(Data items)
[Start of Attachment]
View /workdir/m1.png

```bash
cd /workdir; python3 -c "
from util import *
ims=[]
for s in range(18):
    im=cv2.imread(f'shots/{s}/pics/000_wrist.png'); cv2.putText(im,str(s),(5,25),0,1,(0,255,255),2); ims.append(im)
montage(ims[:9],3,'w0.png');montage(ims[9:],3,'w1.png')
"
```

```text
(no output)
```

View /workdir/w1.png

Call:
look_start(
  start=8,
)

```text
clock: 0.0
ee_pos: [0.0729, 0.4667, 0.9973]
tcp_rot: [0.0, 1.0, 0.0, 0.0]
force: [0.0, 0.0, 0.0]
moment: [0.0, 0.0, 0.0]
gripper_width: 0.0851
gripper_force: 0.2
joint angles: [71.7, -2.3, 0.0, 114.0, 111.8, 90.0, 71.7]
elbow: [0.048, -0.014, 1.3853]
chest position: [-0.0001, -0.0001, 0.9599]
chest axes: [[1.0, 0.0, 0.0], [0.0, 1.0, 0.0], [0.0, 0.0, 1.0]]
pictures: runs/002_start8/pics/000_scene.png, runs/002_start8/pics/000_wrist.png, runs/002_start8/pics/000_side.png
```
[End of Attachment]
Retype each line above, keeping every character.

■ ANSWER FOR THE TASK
View /workdir/m1.png

```bash
cd /workdir; python3 -c "
from util import *
ims=[]
for s in range(18):
    im=cv2.imread(f'shots/{s}/pics/000_wrist.png'); cv2.putText(im,str(s),(5,25),0,1,(0,255,255),2); ims.append(im)
montage(ims[:9],3,'w0.png');montage(ims[9:],3,'w1.png')
"
```

```text
(no output)
```

View /workdir/w1.png

Call:
look_start(
  start=8,
)

```text
clock: 0.0
ee_pos: [0.0729, 0.4667, 0.9973]
tcp_rot: [0.0, 1.0, 0.0, 0.0]
force: [0.0, 0.0, 0.0]
moment: [0.0, 0.0, 0.0]
gripper_width: 0.0851
gripper_force: 0.2
joint angles: [71.7, -2.3, 0.0, 114.0, 111.8, 90.0, 71.7]
elbow: [0.048, -0.014, 1.3853]
chest position: [-0.0001, -0.0001, 0.9599]
chest axes: [[1.0, 0.0, 0.0], [0.0, 1.0, 0.0], [0.0, 0.0, 1.0]]
pictures: runs/002_start8/pics/000_scene.png, runs/002_start8/pics/000_wrist.png, runs/002_start8/pics/000_side.png
```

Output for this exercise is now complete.